Kansas Woman in Campaign Against Texting While Driving

October 29, 2012

Amanda Umscheid of Paxico said she’ll never get over knowing that her 19-year-old sister died while sending her a text as she drove near Manhattan, Kan., in the spring of 2009.

The last thing Ashley Umscheid did before her pickup flipped end over end, throwing her into a ditch, was tap “K” on her phone. Short for OK, it was a reply to a text from her older sister. Amanda Umscheid, 29, didn’t receive the message and wasn’t able to speak to her sister before Ashley died a few days later from injuries she suffered in the wreck.

“Having a Highway Patrol officer write in a police report that a text message sent at 12:04 p.m. is the reason she’s dead — knowing that you were the person she was talking to at the time she was killed — isn’t something that will ever go away,” Amanda Umscheid says in a short documentary that’s part of a national campaign by AT&T.

Her message is part of television and radio commercials, billboards, flyers and pamphlets. She also travels about three times a month to high schools and colleges across the country to speak about the dangers of texting while driving.

“It’s hard to explain what it’s like to lose a sister or your daughter,” she said. “The text can wait.”

Kansas reported 495 wrecks involving cellphones in 2011, with three deaths and 234 injuries, The Kansas City Star reported. In Missouri, from January through October 2011, there were 1,490 accidents involving cellphones, with nine deaths and 673 injuries. A study by the Virginia Tech Transportation Institute found that drivers are 23 times more likely to crash if they are texting.

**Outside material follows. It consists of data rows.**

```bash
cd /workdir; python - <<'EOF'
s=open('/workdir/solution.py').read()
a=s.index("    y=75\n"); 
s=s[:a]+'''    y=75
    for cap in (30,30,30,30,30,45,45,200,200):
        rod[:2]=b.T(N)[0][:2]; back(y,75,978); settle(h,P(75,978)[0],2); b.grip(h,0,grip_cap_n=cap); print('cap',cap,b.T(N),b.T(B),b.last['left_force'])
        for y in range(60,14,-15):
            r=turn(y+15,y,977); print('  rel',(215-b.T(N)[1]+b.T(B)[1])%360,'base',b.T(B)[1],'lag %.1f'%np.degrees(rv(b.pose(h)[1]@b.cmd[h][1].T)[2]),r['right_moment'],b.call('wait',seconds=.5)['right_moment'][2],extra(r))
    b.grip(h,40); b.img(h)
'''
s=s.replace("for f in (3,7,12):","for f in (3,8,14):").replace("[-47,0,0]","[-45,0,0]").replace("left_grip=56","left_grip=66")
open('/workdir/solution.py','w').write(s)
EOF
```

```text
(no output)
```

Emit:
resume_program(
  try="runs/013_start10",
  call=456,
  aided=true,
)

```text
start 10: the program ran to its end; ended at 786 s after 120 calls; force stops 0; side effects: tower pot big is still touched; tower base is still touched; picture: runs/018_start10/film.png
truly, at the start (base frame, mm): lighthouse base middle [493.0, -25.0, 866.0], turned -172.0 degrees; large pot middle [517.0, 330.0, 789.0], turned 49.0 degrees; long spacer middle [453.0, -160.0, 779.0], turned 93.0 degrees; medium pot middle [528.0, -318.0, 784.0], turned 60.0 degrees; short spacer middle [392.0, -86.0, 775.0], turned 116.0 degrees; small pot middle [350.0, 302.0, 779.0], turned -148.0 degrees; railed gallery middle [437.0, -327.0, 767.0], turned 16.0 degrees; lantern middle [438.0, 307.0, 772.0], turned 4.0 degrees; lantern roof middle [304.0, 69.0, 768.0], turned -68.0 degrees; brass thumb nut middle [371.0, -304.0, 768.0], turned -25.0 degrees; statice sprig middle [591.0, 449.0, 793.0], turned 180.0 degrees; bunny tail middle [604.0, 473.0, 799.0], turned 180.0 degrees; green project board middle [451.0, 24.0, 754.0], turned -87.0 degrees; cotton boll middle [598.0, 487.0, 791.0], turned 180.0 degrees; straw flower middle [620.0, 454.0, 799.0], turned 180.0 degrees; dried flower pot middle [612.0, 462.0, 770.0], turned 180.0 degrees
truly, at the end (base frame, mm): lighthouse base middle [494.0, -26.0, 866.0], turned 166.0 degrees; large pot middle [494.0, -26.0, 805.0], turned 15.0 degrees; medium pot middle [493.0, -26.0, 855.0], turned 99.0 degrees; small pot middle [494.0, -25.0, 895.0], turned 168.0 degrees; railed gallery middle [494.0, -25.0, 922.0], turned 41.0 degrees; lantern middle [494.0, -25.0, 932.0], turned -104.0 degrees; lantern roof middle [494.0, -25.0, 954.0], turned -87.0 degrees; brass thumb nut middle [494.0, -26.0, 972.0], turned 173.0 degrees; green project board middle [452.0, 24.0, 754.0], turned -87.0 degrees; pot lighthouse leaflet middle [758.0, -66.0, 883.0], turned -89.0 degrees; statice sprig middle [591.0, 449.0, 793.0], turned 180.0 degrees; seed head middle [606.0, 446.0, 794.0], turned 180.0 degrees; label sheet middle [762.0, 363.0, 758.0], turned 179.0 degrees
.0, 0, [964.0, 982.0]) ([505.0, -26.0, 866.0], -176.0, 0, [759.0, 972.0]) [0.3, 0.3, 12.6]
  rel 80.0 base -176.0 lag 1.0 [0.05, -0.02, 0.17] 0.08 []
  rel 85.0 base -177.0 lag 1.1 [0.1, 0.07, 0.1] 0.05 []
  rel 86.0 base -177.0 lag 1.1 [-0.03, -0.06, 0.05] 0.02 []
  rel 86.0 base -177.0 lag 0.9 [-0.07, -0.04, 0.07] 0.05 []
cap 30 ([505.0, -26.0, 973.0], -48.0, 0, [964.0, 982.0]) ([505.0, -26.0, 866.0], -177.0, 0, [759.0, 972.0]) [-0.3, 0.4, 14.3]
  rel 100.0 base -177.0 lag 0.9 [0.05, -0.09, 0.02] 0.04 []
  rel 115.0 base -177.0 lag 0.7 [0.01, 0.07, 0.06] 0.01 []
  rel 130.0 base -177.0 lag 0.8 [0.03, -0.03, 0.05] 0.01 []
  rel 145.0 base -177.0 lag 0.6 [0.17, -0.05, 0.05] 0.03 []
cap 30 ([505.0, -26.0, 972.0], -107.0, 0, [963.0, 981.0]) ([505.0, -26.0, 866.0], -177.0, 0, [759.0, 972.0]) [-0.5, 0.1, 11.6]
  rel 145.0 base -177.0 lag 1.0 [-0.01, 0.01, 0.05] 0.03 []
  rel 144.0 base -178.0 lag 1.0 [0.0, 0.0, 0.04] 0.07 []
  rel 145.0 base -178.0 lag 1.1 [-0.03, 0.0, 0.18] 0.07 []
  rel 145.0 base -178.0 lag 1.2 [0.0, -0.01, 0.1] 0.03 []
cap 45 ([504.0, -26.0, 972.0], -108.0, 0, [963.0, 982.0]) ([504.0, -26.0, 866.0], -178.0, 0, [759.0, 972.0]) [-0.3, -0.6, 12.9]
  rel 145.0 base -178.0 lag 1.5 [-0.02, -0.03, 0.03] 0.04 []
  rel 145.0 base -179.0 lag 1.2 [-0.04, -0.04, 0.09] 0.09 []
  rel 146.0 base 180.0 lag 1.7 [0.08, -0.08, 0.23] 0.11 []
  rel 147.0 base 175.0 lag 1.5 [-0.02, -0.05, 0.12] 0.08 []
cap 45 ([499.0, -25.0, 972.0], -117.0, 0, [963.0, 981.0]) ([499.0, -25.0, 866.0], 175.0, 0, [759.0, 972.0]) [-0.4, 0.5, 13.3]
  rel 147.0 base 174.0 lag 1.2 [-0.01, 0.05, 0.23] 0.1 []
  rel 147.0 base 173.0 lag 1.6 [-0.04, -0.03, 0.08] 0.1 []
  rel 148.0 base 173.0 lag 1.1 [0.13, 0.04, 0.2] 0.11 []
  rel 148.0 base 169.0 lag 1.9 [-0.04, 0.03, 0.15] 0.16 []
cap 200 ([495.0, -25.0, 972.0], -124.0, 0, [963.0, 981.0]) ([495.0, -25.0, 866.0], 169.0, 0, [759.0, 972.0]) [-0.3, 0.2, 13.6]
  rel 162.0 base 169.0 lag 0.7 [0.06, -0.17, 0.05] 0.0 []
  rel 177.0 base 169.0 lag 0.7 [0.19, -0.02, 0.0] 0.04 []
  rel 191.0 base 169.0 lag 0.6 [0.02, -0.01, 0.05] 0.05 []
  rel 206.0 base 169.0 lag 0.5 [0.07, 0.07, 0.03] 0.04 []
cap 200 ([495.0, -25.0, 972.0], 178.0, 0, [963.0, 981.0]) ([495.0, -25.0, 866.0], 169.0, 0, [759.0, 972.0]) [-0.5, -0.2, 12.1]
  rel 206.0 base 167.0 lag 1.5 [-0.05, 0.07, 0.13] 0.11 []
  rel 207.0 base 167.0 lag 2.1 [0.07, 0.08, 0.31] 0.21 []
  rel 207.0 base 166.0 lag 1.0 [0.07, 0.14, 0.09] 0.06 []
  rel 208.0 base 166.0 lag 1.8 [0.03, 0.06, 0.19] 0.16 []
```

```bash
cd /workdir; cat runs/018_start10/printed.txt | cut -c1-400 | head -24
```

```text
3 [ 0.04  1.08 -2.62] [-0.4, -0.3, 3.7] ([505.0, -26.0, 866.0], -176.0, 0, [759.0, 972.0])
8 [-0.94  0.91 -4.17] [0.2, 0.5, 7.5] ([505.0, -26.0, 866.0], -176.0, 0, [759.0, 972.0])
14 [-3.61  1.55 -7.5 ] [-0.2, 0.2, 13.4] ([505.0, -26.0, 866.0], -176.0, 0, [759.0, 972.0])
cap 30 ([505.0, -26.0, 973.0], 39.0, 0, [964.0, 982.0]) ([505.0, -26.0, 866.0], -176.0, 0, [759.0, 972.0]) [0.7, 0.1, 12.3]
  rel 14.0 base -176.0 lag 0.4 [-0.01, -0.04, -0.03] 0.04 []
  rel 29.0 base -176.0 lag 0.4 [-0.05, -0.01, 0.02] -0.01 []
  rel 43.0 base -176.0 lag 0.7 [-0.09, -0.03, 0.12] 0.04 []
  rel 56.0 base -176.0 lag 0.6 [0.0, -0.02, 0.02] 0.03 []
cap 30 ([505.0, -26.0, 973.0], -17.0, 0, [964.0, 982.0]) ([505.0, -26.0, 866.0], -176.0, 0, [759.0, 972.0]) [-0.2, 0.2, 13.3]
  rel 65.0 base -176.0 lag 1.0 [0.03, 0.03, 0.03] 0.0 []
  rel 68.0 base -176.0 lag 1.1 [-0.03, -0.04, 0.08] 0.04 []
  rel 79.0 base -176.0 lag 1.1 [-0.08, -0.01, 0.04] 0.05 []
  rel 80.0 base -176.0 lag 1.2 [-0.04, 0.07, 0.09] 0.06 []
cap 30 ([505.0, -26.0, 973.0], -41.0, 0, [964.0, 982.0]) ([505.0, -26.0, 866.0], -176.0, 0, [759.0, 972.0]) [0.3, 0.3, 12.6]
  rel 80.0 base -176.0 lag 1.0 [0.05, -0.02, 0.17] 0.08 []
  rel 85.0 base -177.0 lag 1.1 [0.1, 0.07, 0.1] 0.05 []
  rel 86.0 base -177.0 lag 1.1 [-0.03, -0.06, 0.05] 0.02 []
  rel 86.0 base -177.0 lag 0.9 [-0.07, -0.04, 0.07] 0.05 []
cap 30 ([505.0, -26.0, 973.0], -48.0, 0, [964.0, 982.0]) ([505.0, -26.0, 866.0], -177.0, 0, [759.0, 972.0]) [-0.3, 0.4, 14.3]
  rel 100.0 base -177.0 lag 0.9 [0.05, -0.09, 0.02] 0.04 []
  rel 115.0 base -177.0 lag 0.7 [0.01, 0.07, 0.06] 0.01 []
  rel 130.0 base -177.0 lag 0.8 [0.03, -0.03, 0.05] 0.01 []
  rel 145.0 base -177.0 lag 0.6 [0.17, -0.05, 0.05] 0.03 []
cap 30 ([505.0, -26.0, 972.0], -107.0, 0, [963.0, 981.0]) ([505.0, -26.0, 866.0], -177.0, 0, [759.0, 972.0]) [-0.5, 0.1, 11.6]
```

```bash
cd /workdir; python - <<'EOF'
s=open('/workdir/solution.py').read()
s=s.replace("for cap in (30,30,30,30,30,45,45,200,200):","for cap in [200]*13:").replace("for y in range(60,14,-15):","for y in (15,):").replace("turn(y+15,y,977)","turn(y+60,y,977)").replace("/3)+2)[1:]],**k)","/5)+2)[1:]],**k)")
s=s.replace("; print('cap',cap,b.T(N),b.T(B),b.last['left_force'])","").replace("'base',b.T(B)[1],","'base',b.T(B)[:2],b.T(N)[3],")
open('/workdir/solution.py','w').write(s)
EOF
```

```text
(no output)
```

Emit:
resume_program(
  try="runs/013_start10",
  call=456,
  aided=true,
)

Kansas is one of 39 states that have banned texting while driving. In Missouri, it’s illegal for people under 21 to text while driving. Manhattan is the only city in Kansas to ban any cellphone use by drivers.

Ashley Umscheid sent about 100 texts a day. “It was the way that we kept in touch,” her sister said.

The sisters leaned on each other since their father died of congestive heart failure in 2000.

“That’s what we were talking about the day Ashley had her wreck,” said Umscheid, who grew up in Blue Springs and now is an administrative specialist at Kansas State. “We were texting about how so much had changed in the nine years since dad’s death.”

Ashley had just finished her freshman year at Kansas State, where she was majoring in agri-business. She had been a 4.0 student at Grain Valley High School. She was driving on Kansas 18 to Manhattan to spend times with friends when the accident happened.

The driver-side wheel of Ashley’s pickup drifted off the road into a median. She overcorrected and the vehicle flipped.

Fifteen minutes after Umscheid’s last text to her sister, her mother called to say Ashley had been in an accident. Umscheid cried all the way to the hospital in Topeka where Ashley had been flown by helicopter.

“I thought, `It couldn’t have been Ashley. I had just been talking to her and she was fine,”‘ Umscheid said.

The Highway Patrol found Ashley’s phone on the road, scratched but still working. Umscheid has kept the phone and their last conversation.